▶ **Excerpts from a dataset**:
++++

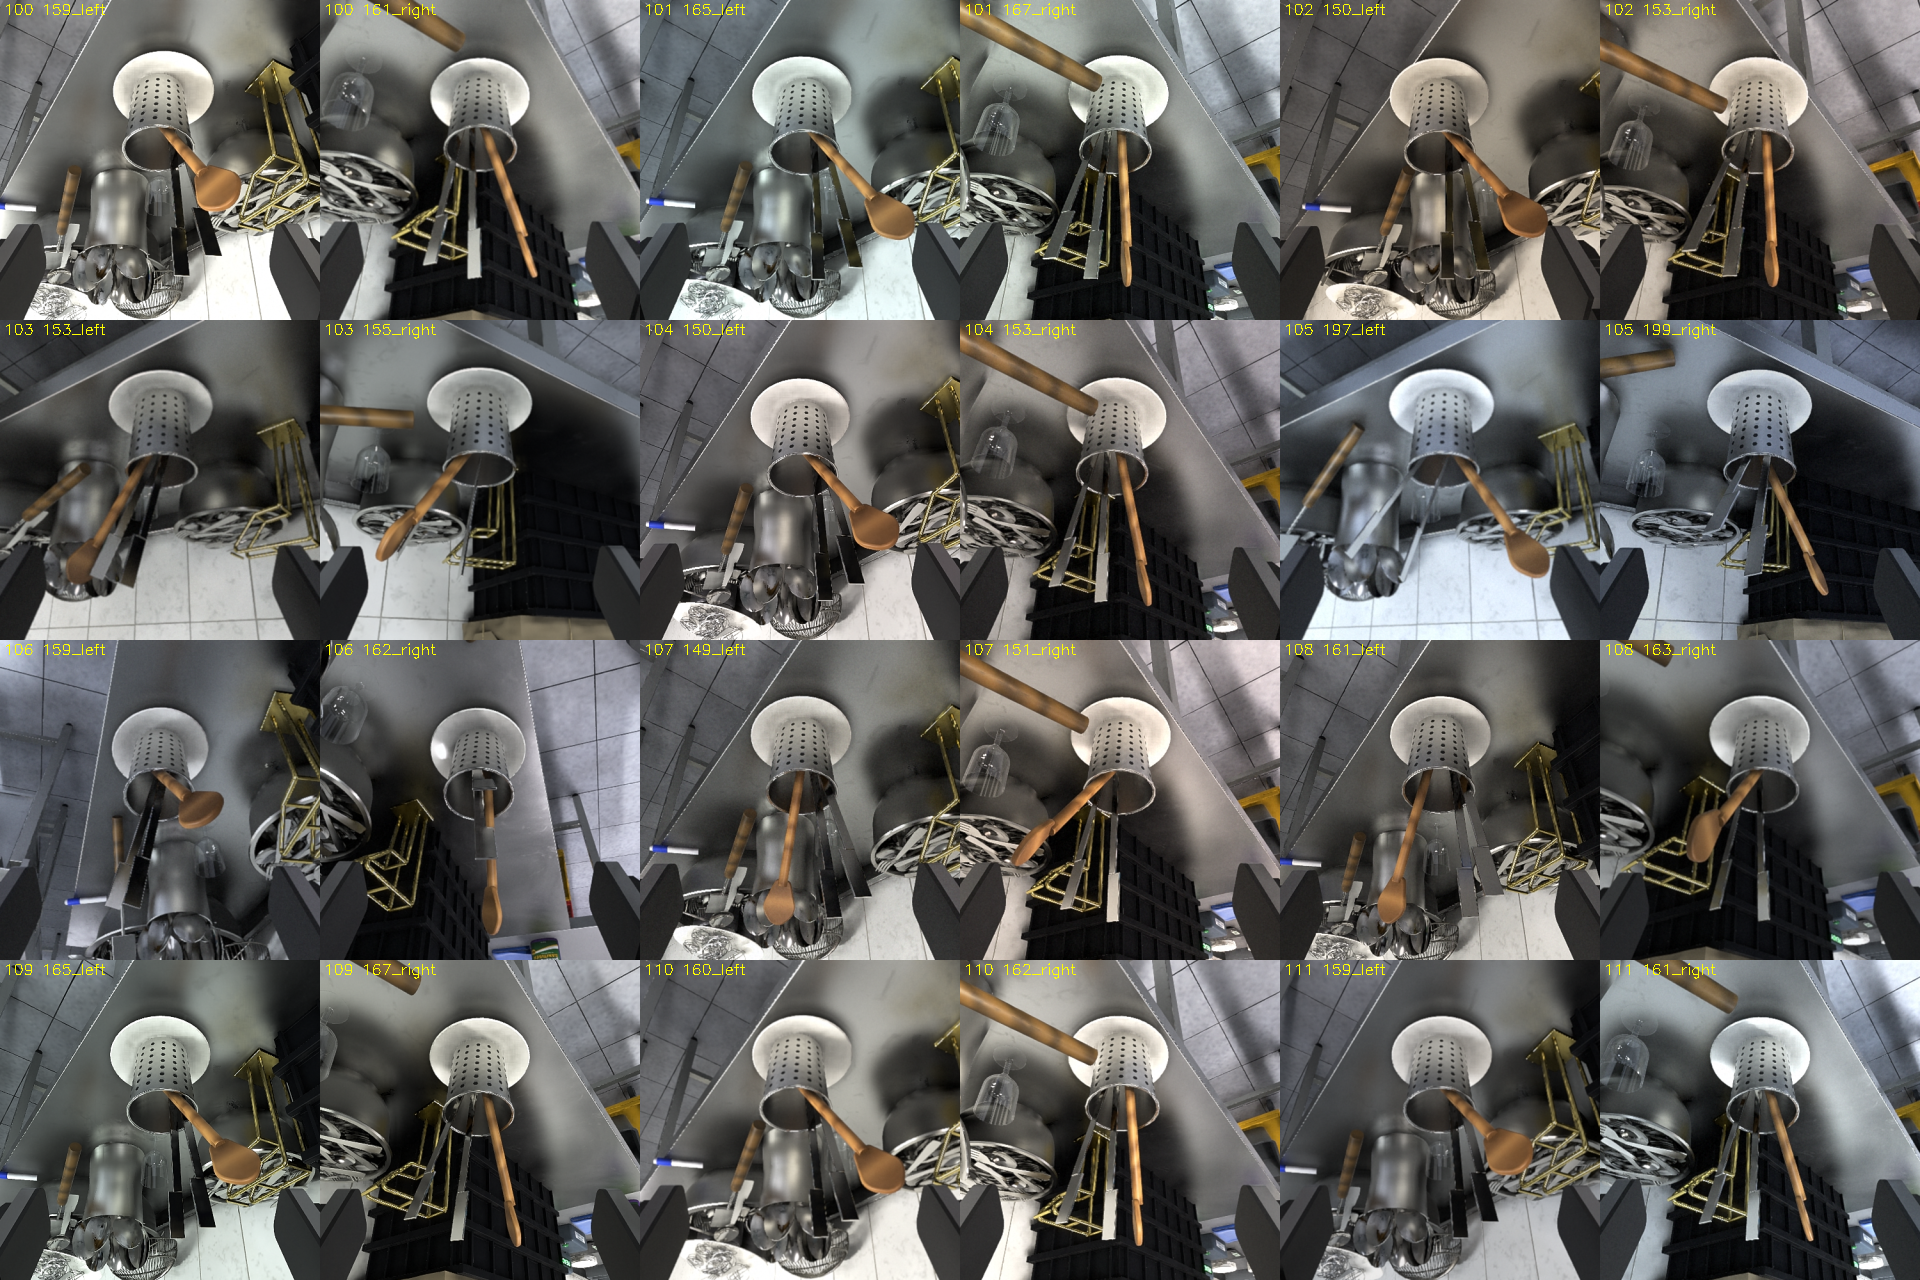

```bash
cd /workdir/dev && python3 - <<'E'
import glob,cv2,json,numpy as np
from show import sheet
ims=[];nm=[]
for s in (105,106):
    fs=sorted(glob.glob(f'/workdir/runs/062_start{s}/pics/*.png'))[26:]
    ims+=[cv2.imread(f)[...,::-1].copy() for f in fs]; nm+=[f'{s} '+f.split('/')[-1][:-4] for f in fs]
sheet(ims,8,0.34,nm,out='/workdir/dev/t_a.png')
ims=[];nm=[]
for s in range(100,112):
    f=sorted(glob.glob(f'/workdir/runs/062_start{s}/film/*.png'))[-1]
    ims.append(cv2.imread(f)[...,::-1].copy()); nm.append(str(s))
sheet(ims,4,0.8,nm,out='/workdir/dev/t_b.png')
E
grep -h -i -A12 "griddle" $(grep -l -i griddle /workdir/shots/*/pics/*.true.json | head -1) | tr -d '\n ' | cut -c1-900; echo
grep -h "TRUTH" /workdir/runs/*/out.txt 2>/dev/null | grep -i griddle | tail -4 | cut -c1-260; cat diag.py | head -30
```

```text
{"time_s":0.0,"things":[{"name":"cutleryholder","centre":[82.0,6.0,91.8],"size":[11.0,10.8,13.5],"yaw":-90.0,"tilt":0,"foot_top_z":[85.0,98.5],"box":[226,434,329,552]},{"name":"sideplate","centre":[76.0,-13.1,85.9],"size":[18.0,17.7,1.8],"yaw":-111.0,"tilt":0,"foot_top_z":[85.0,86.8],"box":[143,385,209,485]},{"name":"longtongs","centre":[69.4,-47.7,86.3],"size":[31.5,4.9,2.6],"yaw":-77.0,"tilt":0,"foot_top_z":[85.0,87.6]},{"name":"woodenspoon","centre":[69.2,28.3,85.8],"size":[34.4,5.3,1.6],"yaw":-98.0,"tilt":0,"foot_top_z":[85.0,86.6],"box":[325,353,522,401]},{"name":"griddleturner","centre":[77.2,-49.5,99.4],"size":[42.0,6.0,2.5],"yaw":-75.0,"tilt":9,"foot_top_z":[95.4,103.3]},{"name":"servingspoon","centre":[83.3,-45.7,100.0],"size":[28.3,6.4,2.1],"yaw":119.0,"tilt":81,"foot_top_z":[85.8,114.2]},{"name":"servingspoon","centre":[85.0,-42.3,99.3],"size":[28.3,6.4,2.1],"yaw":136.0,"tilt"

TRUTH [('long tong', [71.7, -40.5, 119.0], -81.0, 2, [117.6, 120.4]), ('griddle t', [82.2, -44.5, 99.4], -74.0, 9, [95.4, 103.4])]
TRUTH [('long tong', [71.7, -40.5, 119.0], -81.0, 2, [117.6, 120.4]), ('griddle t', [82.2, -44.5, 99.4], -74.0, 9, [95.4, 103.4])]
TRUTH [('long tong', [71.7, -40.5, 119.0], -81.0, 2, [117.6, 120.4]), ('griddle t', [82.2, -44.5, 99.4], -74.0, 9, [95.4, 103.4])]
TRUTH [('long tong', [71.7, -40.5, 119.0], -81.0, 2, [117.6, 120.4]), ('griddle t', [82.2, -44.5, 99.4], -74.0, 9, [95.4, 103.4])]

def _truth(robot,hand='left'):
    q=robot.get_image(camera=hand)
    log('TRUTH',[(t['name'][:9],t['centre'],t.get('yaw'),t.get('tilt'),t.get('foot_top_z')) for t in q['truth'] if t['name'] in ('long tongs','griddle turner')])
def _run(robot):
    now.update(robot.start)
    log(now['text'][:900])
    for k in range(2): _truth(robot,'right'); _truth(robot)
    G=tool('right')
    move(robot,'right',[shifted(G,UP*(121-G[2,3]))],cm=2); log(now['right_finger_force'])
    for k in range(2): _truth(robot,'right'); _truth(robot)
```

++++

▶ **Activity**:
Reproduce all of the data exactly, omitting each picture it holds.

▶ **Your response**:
```bash
cd /workdir/dev && python3 - <<'E'
import glob,cv2,json,numpy as np
from show import sheet
ims=[];nm=[]
for s in (105,106):
    fs=sorted(glob.glob(f'/workdir/runs/062_start{s}/pics/*.png'))[26:]
    ims+=[cv2.imread(f)[...,::-1].copy() for f in fs]; nm+=[f'{s} '+f.split('/')[-1][:-4] for f in fs]
sheet(ims,8,0.34,nm,out='/workdir/dev/t_a.png')
ims=[];nm=[]
for s in range(100,112):
    f=sorted(glob.glob(f'/workdir/runs/062_start{s}/film/*.png'))[-1]
    ims.append(cv2.imread(f)[...,::-1].copy()); nm.append(str(s))
sheet(ims,4,0.8,nm,out='/workdir/dev/t_b.png')
E
grep -h -i -A12 "griddle" $(grep -l -i griddle /workdir/shots/*/pics/*.true.json | head -1) | tr -d '\n ' | cut -c1-900; echo
grep -h "TRUTH" /workdir/runs/*/out.txt 2>/dev/null | grep -i griddle | tail -4 | cut -c1-260; cat diag.py | head -30
```

```text
{"time_s":0.0,"things":[{"name":"cutleryholder","centre":[82.0,6.0,91.8],"size":[11.0,10.8,13.5],"yaw":-90.0,"tilt":0,"foot_top_z":[85.0,98.5],"box":[226,434,329,552]},{"name":"sideplate","centre":[76.0,-13.1,85.9],"size":[18.0,17.7,1.8],"yaw":-111.0,"tilt":0,"foot_top_z":[85.0,86.8],"box":[143,385,209,485]},{"name":"longtongs","centre":[69.4,-47.7,86.3],"size":[31.5,4.9,2.6],"yaw":-77.0,"tilt":0,"foot_top_z":[85.0,87.6]},{"name":"woodenspoon","centre":[69.2,28.3,85.8],"size":[34.4,5.3,1.6],"yaw":-98.0,"tilt":0,"foot_top_z":[85.0,86.6],"box":[325,353,522,401]},{"name":"griddleturner","centre":[77.2,-49.5,99.4],"size":[42.0,6.0,2.5],"yaw":-75.0,"tilt":9,"foot_top_z":[95.4,103.3]},{"name":"servingspoon","centre":[83.3,-45.7,100.0],"size":[28.3,6.4,2.1],"yaw":119.0,"tilt":81,"foot_top_z":[85.8,114.2]},{"name":"servingspoon","centre":[85.0,-42.3,99.3],"size":[28.3,6.4,2.1],"yaw":136.0,"tilt"

TRUTH [('long tong', [71.7, -40.5, 119.0], -81.0, 2, [117.6, 120.4]), ('griddle t', [82.2, -44.5, 99.4], -74.0, 9, [95.4, 103.4])]
TRUTH [('long tong', [71.7, -40.5, 119.0], -81.0, 2, [117.6, 120.4]), ('griddle t', [82.2, -44.5, 99.4], -74.0, 9, [95.4, 103.4])]
TRUTH [('long tong', [71.7, -40.5, 119.0], -81.0, 2, [117.6, 120.4]), ('griddle t', [82.2, -44.5, 99.4], -74.0, 9, [95.4, 103.4])]
TRUTH [('long tong', [71.7, -40.5, 119.0], -81.0, 2, [117.6, 120.4]), ('griddle t', [82.2, -44.5, 99.4], -74.0, 9, [95.4, 103.4])]

def _truth(robot,hand='left'):
    q=robot.get_image(camera=hand)
    log('TRUTH',[(t['name'][:9],t['centre'],t.get('yaw'),t.get('tilt'),t.get('foot_top_z')) for t in q['truth'] if t['name'] in ('long tongs','griddle turner')])
def _run(robot):
    now.update(robot.start)
    log(now['text'][:900])
    for k in range(2): _truth(robot,'right'); _truth(robot)
    G=tool('right')
    move(robot,'right',[shifted(G,UP*(121-G[2,3]))],cm=2); log(now['right_finger_force'])
    for k in range(2): _truth(robot,'right'); _truth(robot)
```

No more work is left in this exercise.